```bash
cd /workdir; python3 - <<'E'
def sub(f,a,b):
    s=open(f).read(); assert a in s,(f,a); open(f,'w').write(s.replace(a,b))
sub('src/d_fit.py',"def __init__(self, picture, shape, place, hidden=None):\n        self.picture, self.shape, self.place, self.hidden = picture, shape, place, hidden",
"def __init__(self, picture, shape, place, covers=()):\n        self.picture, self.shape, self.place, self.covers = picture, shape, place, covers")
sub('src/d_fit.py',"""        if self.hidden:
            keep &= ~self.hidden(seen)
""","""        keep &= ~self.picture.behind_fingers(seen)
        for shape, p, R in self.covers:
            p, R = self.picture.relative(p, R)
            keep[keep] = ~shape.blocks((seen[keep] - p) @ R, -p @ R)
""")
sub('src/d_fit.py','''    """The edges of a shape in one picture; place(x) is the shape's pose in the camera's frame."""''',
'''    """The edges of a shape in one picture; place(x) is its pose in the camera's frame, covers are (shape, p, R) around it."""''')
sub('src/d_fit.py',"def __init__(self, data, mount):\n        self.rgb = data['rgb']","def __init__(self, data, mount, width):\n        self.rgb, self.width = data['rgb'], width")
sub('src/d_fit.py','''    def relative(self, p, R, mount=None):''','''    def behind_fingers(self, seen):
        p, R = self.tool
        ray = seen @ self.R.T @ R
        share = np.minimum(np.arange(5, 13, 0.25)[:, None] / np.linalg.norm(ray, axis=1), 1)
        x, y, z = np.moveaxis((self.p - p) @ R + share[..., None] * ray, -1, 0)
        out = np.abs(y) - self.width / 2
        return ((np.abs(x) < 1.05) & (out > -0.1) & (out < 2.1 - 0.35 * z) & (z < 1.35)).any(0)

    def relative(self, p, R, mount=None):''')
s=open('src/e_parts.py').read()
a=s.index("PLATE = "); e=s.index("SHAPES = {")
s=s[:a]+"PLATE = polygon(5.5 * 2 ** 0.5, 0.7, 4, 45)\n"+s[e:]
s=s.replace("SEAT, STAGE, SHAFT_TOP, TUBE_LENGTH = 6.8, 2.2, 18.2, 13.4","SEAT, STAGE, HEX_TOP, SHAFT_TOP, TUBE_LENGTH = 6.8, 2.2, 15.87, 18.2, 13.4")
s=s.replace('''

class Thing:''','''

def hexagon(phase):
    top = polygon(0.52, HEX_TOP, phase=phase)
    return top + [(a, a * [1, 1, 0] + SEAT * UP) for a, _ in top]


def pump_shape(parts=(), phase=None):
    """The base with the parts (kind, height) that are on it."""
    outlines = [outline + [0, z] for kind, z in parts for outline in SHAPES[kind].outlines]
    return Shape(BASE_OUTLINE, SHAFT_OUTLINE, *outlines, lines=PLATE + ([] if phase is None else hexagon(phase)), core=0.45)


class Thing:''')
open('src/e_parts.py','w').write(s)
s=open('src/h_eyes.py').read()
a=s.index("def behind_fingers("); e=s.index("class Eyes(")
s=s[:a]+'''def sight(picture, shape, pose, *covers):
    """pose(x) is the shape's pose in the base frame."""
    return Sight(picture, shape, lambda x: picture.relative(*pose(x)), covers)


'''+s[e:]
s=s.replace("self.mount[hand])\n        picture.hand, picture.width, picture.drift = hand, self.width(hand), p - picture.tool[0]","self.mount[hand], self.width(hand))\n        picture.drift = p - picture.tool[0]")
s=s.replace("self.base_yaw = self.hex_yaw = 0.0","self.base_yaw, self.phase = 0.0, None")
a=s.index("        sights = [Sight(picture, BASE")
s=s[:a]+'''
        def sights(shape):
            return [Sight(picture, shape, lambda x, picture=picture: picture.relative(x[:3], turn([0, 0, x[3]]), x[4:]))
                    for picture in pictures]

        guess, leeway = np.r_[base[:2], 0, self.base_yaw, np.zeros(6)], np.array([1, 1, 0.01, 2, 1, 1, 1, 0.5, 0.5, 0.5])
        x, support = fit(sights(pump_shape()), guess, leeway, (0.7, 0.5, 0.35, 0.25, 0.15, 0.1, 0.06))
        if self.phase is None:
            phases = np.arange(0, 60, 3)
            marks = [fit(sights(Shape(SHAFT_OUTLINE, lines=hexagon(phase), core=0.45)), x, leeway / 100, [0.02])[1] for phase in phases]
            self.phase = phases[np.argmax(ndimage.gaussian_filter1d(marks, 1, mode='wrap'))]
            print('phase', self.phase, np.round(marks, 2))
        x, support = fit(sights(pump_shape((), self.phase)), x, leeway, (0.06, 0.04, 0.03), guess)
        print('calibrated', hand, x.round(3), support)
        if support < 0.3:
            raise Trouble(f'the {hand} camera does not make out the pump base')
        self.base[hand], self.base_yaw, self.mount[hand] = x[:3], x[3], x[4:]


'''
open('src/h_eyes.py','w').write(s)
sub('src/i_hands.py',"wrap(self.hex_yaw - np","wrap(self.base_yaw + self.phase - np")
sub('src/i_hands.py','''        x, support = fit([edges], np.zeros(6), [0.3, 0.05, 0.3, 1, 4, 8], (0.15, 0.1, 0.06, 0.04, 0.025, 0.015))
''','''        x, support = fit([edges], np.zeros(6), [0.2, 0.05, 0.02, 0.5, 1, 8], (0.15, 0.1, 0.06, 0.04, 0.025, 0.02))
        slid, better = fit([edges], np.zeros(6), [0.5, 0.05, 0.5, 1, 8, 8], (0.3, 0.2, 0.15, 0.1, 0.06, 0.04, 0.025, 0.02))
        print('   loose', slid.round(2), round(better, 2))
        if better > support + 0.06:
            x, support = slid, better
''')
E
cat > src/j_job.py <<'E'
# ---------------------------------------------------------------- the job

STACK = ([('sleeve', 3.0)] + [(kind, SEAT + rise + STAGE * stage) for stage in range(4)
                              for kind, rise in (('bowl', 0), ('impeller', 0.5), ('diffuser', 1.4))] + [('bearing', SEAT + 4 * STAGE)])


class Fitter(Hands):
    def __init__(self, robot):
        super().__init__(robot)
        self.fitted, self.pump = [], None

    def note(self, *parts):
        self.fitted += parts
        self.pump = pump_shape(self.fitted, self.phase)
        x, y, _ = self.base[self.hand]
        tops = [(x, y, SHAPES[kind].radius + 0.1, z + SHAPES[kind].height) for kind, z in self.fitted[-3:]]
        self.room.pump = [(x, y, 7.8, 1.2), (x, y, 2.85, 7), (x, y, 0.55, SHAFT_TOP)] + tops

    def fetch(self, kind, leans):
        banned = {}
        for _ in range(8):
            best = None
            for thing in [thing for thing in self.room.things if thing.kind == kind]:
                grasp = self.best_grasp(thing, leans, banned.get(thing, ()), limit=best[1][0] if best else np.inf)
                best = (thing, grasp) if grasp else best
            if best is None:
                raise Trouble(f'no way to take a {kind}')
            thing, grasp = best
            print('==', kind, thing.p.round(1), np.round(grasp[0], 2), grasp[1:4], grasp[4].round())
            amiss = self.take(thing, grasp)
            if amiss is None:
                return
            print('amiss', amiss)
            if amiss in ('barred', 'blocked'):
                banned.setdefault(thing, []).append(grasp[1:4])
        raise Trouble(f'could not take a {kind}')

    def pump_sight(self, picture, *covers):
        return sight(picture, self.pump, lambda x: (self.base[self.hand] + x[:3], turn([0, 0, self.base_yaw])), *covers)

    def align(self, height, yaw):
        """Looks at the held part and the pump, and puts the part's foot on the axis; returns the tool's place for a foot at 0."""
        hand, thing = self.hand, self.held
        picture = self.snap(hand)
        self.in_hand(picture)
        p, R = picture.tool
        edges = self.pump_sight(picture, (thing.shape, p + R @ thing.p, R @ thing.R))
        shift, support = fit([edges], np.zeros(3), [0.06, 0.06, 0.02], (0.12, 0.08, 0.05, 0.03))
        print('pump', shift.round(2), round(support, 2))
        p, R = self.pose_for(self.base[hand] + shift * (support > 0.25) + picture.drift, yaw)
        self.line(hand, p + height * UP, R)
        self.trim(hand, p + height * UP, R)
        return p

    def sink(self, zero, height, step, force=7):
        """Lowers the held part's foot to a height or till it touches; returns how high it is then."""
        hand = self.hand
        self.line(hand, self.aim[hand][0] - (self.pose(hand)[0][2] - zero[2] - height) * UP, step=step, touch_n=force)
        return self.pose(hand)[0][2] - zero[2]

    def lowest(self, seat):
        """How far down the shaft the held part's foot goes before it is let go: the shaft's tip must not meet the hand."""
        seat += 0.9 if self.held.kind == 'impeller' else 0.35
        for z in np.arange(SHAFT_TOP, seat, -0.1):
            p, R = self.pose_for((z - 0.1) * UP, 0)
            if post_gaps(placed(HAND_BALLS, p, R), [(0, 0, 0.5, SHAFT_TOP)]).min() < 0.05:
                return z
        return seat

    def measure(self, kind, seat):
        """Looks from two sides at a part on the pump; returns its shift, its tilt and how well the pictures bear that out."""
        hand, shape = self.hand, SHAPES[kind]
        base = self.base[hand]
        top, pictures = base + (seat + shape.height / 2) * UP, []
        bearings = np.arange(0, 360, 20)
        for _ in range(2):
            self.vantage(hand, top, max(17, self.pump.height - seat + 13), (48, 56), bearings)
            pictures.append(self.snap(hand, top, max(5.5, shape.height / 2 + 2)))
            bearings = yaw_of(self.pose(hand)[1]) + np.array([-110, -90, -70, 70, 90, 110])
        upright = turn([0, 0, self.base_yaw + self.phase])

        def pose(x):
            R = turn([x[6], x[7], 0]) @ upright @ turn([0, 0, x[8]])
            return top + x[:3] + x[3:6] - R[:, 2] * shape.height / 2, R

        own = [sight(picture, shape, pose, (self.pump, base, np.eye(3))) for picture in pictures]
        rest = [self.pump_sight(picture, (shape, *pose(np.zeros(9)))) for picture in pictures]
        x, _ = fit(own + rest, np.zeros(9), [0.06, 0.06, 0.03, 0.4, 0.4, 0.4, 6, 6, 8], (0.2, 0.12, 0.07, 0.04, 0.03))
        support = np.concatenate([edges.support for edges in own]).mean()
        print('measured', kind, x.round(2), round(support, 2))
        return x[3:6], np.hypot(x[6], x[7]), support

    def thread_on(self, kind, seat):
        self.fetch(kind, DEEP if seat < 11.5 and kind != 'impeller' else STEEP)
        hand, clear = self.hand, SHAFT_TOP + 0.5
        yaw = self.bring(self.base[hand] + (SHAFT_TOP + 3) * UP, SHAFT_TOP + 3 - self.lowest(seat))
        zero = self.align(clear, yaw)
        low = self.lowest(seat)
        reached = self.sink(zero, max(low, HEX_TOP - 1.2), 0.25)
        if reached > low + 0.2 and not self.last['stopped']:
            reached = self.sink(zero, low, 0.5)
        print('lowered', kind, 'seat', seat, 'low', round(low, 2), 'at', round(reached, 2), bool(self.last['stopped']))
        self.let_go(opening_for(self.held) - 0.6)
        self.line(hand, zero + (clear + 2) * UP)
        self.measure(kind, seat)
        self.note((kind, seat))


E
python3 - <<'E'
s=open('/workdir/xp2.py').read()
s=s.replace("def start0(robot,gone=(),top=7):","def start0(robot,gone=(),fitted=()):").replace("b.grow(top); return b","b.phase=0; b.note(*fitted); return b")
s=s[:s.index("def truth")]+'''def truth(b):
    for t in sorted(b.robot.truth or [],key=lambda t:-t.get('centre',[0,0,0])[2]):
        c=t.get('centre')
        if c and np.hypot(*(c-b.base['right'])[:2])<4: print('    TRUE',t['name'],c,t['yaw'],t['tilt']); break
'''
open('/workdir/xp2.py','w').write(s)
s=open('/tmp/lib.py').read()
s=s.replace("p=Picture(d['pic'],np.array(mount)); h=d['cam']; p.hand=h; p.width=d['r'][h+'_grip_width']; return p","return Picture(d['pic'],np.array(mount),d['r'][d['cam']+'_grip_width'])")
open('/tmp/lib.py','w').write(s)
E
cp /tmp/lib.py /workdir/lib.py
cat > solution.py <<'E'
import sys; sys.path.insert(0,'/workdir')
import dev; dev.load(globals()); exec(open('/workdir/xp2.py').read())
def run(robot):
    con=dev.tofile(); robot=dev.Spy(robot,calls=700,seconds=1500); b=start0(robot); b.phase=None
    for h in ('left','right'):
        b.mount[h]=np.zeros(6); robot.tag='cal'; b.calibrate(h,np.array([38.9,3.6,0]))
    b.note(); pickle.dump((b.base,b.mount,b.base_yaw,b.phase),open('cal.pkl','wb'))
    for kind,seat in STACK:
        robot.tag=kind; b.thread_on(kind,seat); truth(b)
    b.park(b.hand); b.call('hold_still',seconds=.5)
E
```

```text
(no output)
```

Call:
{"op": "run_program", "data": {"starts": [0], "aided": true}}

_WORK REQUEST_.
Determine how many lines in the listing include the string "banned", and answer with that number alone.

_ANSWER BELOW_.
3